There would be an aluminium front subframe for the competition model, and the body shell would be stamped from steel only 0.7 millimetres thick, rather than the standard 1.0-millimetre production material. Thinner, lighter, and very expensive side and rear window glass was ordered from Belgian firm Glaverbel, and the engine and front lids were made of thin, balsa-reinforced fibreglass. Both the front and rear bumpers were also of fibreglass, with the front providing access to a centrally mounted auxiliary oil radiator. The rear fenders were widened to accommodate new 7-inch-wide Fuchs alloy rims.

The most important and recognisable characteristic of the RS is its “ducktail” spoiler mounted on the engine lid. Body insulation was deleted, as was almost all interior trim. Superfluous hardware was eliminated, including rear seats, reclining front seats, a glovebox door, a clock, the passenger sun visor, the inside door handles, and armrests. The door latches were operated by pull-straps, and simple plastic door-pulls replaced the originals. All of this careful attention to saving weight trimmed the dry weight to a mere 2,150 pounds (975 kilograms).

The 911’s magnesium-cased 2.4-litre S engine was enlarged to give a displacement of 2,681 cubic centimetres (Type 911/83). Its thin-walled cylinder barrels were coated with a new product called Nikasil, which was a low-friction nickel-silicon carbide material that allowed the aluminium pistons to be used directly in aluminium barrels without the need for iron liners. With 8.5:1 compression and Bosch mechanical fuel injection, this engine delivered a reliable 210 brake horsepower at 6,300 rpm, which was some 30 more than the 911 S, and it also saw a big increase in torque to 202 foot-pounds at 5,100 rpm. The 911’s five-speed transaxle was fitted with taller fourth and fifth gears, giving a top speed of about 150 mph (244 km/h).

By the time the car was formally introduced at the 1972 Paris Auto Show, the initial production run of 500 units had already sold out within a week, to the surprise and delight of Porsche’s directors. A second 500-unit production run was quickly approved, and eventually 1,080 were constructed. Most of this second series was comprised of Touring versions (option code M472), which used standard-thickness sheet metal and glass, a steel rear bumper, a single battery, and most of the 911 S’s road equipment and comfort trim items.
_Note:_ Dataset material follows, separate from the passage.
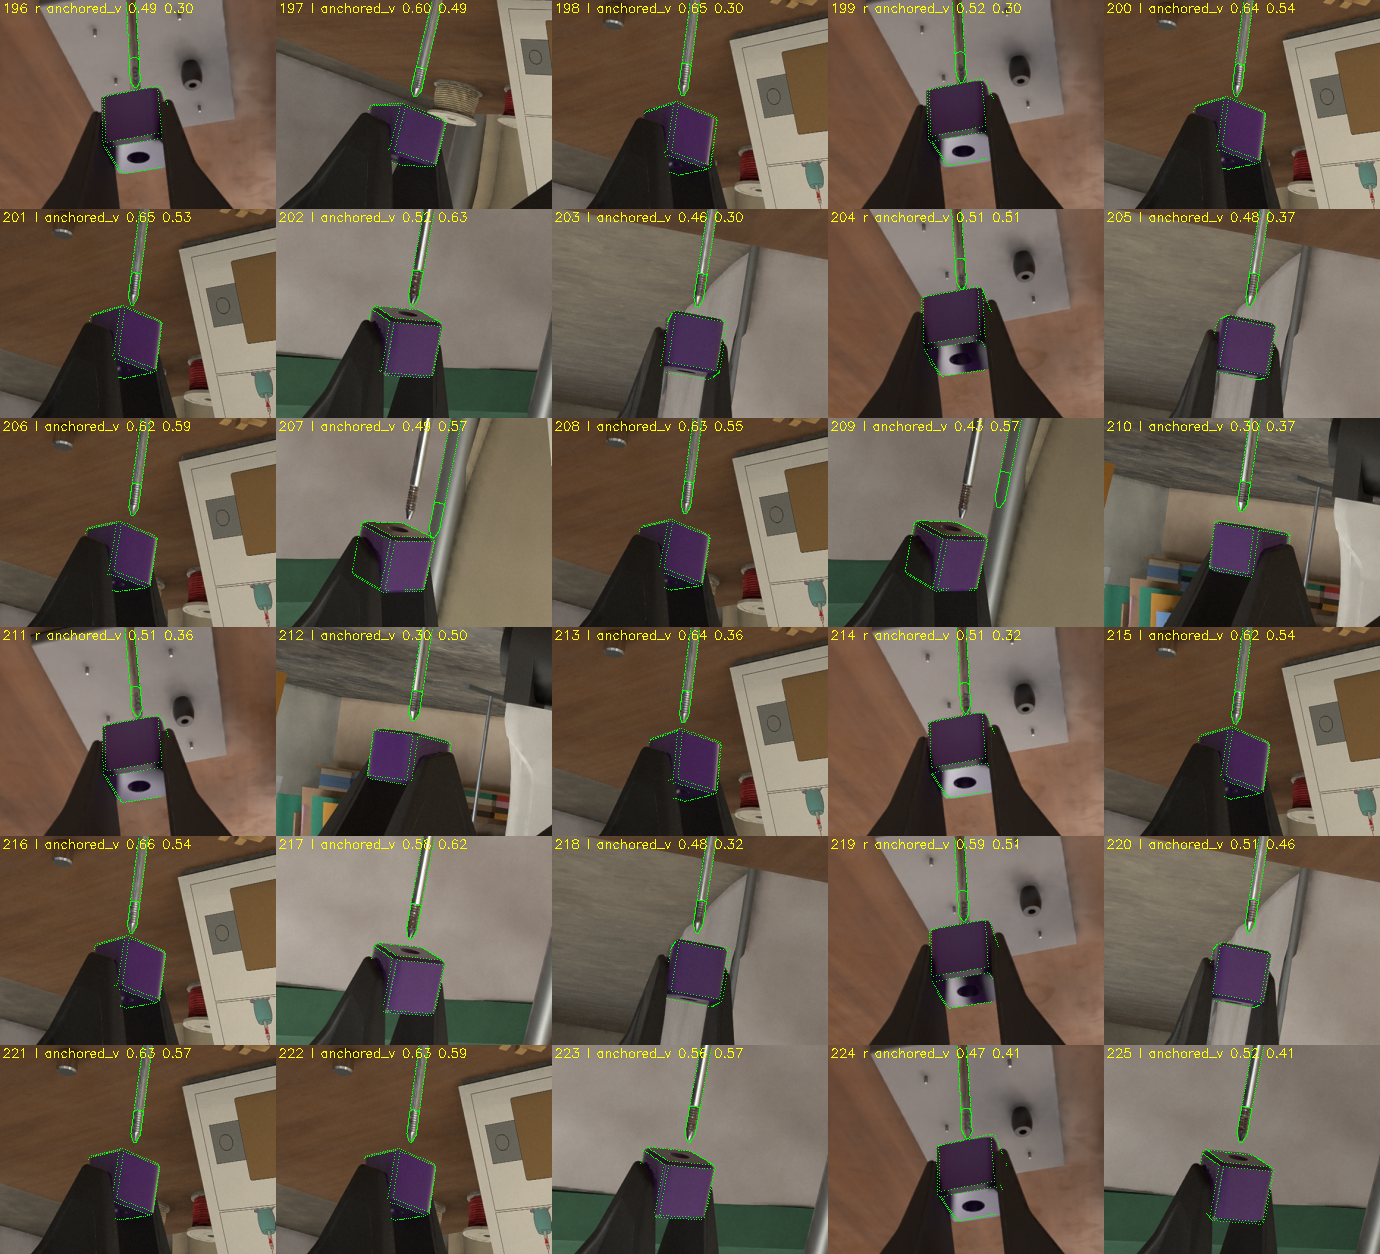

The lightweight RS 2.7 offered here was sold new to its first owner, Josef Pütz, in June 1973. The Porsche was then acquired by Dr Reinhard Wolfgang Jacobi on 23 August 1984. At the time, the car is noted as having been driven 38,000 kilometres. He then proceeded to restore the car, beginning in the following May of 1985. It is believed that the original engine and gearbox were replaced during restoration, as the RS currently sports an unstamped engine block and replacement transmission. Though it is unclear when the restoration was completed, Dr Jacobi reregistered the Porsche 10 years later in January 1995.

In 2000, the Carrera RS was acquired by the current owner, an avid collector of limited-production Porsches. It has since been properly maintained in his collection and regularly serviced by Porsche Zentrum Flughafen Stuttgart, receipts for which are included on file. Recently driven by an RM Sotheby’s car specialist, he notes that the Porsche drives and handles exceptionally well, as nicely as any RS 2.7 he has had the pleasure of driving.

As the 911 has endured through to present-day production, it is clear that there will always be a special place in Porsche history for this first competition-based homologation model. The Carrera RS 2.7 is undoubtedly the most iconic model of air-cooled 911s. Furthermore, the RS Lightweights are truly “race cars for the street” and are considered by many to be the most desirable of their breed and nothing short of legendary.